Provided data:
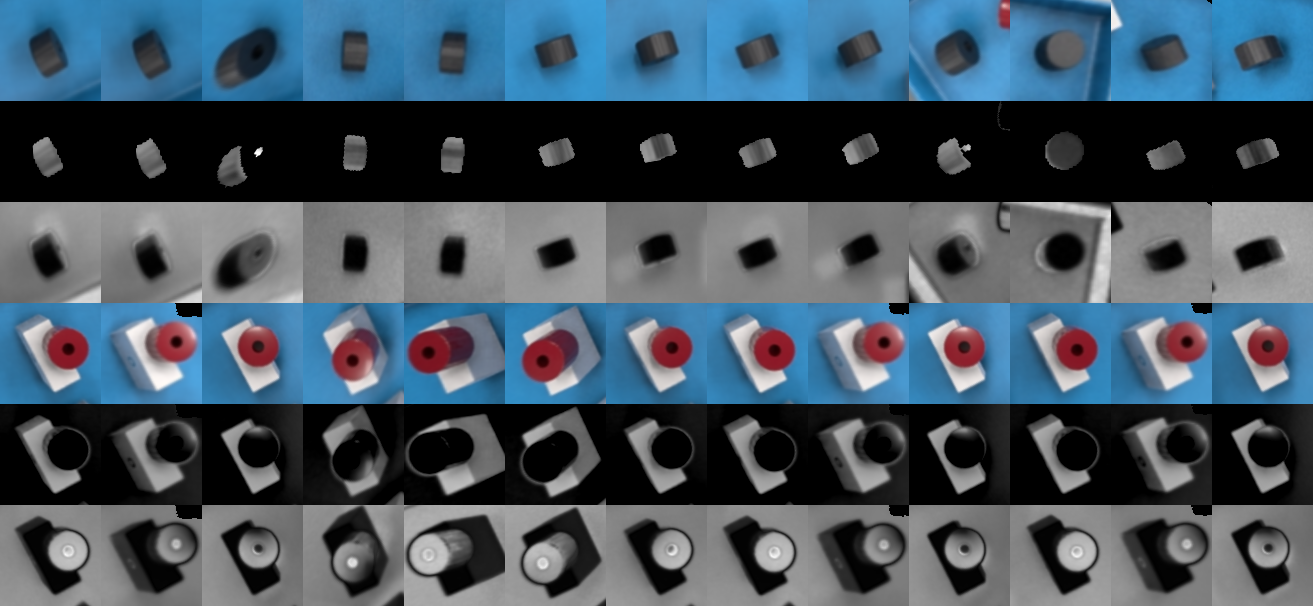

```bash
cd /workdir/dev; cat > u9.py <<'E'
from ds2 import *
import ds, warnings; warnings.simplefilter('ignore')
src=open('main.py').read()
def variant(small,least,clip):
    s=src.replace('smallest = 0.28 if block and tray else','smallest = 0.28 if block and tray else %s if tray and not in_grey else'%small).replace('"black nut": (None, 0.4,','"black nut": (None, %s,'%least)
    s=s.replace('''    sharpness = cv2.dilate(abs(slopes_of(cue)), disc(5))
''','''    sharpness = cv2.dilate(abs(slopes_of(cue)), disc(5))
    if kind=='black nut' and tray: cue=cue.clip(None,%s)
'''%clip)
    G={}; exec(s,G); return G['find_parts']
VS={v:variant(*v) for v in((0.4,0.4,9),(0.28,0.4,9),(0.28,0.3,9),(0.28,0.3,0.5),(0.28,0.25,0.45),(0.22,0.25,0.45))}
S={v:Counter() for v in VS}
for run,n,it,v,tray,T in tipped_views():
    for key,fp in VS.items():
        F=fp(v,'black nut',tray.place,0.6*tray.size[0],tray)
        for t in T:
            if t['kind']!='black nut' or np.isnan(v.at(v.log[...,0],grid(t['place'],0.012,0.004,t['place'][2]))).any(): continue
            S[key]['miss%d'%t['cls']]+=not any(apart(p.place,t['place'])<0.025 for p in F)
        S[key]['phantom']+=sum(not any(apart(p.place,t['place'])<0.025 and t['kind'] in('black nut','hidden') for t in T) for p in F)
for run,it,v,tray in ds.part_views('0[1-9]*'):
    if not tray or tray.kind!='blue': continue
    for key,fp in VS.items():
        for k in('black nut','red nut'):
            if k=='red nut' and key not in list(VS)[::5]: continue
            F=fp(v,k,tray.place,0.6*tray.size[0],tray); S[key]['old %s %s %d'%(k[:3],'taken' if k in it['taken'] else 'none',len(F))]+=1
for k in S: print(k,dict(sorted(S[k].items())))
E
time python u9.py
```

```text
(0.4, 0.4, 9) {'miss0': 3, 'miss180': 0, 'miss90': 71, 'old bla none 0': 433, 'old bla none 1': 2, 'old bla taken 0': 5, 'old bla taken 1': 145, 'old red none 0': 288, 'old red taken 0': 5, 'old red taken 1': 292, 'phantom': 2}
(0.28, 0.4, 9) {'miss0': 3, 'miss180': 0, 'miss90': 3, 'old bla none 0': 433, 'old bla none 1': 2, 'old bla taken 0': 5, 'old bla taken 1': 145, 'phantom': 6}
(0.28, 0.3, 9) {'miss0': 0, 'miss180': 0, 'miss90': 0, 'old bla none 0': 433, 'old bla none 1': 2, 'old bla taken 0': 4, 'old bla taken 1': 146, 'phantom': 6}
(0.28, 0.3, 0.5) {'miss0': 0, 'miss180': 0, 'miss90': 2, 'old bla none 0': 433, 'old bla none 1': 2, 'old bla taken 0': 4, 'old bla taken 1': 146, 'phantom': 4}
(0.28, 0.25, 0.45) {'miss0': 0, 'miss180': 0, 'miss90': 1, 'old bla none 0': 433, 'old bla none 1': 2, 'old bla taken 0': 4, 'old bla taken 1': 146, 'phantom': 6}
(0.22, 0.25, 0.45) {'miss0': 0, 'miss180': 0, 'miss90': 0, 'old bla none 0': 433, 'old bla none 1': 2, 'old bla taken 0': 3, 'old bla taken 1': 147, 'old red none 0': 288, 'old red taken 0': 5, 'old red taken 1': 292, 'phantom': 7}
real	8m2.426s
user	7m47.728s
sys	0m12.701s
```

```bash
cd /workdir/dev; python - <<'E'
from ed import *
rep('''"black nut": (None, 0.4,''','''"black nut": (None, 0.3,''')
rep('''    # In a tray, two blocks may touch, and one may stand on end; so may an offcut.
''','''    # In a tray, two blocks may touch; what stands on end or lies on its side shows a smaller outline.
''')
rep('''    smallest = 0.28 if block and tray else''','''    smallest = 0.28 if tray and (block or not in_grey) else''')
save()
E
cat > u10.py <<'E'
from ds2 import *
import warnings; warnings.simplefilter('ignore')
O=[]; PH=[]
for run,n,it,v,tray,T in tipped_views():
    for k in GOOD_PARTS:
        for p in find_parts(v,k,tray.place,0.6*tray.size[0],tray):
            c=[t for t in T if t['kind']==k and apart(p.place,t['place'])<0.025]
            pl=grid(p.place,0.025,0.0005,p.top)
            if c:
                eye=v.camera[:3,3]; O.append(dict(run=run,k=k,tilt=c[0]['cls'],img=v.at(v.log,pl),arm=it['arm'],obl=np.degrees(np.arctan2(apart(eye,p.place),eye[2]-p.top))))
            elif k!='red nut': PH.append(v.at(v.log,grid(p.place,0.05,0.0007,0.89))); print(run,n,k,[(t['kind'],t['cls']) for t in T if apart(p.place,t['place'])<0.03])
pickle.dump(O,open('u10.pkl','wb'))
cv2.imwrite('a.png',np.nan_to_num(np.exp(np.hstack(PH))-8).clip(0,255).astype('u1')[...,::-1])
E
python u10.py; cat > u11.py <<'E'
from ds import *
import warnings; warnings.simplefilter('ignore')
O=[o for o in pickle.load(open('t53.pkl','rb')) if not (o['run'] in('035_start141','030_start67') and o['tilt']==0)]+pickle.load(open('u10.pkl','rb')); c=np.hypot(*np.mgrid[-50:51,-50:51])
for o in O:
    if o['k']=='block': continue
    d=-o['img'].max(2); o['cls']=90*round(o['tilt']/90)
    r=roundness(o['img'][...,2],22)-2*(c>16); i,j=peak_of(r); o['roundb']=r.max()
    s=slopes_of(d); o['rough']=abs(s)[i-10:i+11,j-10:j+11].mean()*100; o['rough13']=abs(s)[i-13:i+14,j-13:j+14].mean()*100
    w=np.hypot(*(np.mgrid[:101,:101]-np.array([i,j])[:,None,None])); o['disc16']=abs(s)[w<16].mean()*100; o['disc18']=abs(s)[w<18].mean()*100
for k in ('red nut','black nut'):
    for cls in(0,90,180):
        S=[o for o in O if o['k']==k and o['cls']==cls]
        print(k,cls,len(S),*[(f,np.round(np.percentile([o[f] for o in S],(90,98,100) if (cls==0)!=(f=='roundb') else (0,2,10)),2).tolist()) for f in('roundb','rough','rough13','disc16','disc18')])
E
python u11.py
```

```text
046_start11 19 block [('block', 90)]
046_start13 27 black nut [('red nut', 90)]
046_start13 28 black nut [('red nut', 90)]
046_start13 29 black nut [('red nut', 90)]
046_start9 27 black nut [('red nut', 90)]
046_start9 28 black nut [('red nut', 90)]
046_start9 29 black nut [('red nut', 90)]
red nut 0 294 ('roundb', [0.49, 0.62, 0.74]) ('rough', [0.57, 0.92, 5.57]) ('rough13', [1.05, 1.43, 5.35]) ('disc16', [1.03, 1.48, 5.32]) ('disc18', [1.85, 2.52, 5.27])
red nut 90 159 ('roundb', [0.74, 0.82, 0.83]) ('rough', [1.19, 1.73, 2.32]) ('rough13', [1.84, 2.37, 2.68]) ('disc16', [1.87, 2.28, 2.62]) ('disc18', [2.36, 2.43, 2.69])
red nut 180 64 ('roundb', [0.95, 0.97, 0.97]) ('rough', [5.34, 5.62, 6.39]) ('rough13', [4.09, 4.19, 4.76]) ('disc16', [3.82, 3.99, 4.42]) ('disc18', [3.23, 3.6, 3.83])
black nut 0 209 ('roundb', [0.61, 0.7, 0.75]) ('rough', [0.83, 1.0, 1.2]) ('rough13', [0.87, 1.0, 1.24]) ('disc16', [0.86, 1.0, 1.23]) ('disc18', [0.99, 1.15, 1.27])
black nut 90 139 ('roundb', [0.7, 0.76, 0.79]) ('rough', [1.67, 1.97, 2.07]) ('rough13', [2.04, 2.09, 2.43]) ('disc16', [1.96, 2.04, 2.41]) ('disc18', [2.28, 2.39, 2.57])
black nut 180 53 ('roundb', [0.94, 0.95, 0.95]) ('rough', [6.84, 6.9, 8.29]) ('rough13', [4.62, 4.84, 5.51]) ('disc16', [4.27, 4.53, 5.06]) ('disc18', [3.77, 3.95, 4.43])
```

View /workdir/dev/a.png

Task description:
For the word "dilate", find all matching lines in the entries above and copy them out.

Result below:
    s=s.replace('''    sharpness = cv2.dilate(abs(slopes_of(cue)), disc(5))
''','''    sharpness = cv2.dilate(abs(slopes_of(cue)), disc(5))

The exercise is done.